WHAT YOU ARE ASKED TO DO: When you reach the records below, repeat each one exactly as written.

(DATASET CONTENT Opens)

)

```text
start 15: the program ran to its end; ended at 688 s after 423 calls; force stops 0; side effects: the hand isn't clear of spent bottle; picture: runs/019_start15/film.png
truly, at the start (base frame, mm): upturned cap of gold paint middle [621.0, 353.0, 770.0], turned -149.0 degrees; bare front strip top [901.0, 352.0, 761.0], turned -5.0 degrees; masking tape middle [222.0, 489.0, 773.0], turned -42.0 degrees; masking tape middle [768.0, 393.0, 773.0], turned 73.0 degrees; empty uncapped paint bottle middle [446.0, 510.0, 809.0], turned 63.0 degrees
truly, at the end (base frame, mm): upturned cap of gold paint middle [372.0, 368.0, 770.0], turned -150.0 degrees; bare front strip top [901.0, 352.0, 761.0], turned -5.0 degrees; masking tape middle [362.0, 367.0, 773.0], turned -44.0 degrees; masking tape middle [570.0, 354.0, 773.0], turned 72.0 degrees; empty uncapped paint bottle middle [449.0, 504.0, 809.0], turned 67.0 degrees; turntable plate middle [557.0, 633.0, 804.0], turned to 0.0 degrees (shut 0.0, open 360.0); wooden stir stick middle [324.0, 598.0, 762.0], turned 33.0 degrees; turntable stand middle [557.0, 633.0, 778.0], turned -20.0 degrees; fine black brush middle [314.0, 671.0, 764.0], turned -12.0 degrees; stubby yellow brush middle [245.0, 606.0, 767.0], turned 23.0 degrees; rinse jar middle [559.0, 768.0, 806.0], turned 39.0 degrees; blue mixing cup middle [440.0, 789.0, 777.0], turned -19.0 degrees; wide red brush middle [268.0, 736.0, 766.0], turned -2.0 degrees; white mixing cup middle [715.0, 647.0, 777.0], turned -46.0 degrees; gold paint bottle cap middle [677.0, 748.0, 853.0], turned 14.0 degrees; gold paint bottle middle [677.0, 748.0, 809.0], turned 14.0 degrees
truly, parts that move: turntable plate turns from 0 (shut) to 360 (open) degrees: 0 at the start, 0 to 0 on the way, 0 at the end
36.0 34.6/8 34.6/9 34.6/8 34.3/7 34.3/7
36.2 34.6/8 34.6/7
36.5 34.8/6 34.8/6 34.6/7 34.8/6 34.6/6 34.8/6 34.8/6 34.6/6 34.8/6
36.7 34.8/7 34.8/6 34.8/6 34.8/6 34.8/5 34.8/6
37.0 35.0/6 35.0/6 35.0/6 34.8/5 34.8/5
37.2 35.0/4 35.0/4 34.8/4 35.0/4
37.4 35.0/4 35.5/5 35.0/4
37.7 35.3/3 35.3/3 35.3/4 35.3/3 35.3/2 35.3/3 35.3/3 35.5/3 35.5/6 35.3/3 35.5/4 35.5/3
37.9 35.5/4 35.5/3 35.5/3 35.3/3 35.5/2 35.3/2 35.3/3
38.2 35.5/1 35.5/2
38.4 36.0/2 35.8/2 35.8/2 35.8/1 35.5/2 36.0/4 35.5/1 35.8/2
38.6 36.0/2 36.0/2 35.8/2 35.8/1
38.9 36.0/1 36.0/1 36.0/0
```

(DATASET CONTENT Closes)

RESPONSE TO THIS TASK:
)

```text
start 15: the program ran to its end; ended at 688 s after 423 calls; force stops 0; side effects: the hand isn't clear of spent bottle; picture: runs/019_start15/film.png
truly, at the start (base frame, mm): upturned cap of gold paint middle [621.0, 353.0, 770.0], turned -149.0 degrees; bare front strip top [901.0, 352.0, 761.0], turned -5.0 degrees; masking tape middle [222.0, 489.0, 773.0], turned -42.0 degrees; masking tape middle [768.0, 393.0, 773.0], turned 73.0 degrees; empty uncapped paint bottle middle [446.0, 510.0, 809.0], turned 63.0 degrees
truly, at the end (base frame, mm): upturned cap of gold paint middle [372.0, 368.0, 770.0], turned -150.0 degrees; bare front strip top [901.0, 352.0, 761.0], turned -5.0 degrees; masking tape middle [362.0, 367.0, 773.0], turned -44.0 degrees; masking tape middle [570.0, 354.0, 773.0], turned 72.0 degrees; empty uncapped paint bottle middle [449.0, 504.0, 809.0], turned 67.0 degrees; turntable plate middle [557.0, 633.0, 804.0], turned to 0.0 degrees (shut 0.0, open 360.0); wooden stir stick middle [324.0, 598.0, 762.0], turned 33.0 degrees; turntable stand middle [557.0, 633.0, 778.0], turned -20.0 degrees; fine black brush middle [314.0, 671.0, 764.0], turned -12.0 degrees; stubby yellow brush middle [245.0, 606.0, 767.0], turned 23.0 degrees; rinse jar middle [559.0, 768.0, 806.0], turned 39.0 degrees; blue mixing cup middle [440.0, 789.0, 777.0], turned -19.0 degrees; wide red brush middle [268.0, 736.0, 766.0], turned -2.0 degrees; white mixing cup middle [715.0, 647.0, 777.0], turned -46.0 degrees; gold paint bottle cap middle [677.0, 748.0, 853.0], turned 14.0 degrees; gold paint bottle middle [677.0, 748.0, 809.0], turned 14.0 degrees
truly, parts that move: turntable plate turns from 0 (shut) to 360 (open) degrees: 0 at the start, 0 to 0 on the way, 0 at the end
36.0 34.6/8 34.6/9 34.6/8 34.3/7 34.3/7
36.2 34.6/8 34.6/7
36.5 34.8/6 34.8/6 34.6/7 34.8/6 34.6/6 34.8/6 34.8/6 34.6/6 34.8/6
36.7 34.8/7 34.8/6 34.8/6 34.8/6 34.8/5 34.8/6
37.0 35.0/6 35.0/6 35.0/6 34.8/5 34.8/5
37.2 35.0/4 35.0/4 34.8/4 35.0/4
37.4 35.0/4 35.5/5 35.0/4
37.7 35.3/3 35.3/3 35.3/4 35.3/3 35.3/2 35.3/3 35.3/3 35.5/3 35.5/6 35.3/3 35.5/4 35.5/3
37.9 35.5/4 35.5/3 35.5/3 35.3/3 35.5/2 35.3/2 35.3/3
38.2 35.5/1 35.5/2
38.4 36.0/2 35.8/2 35.8/2 35.8/1 35.5/2 36.0/4 35.5/1 35.8/2
38.6 36.0/2 36.0/2 35.8/2 35.8/1
38.9 36.0/1 36.0/1 36.0/0
```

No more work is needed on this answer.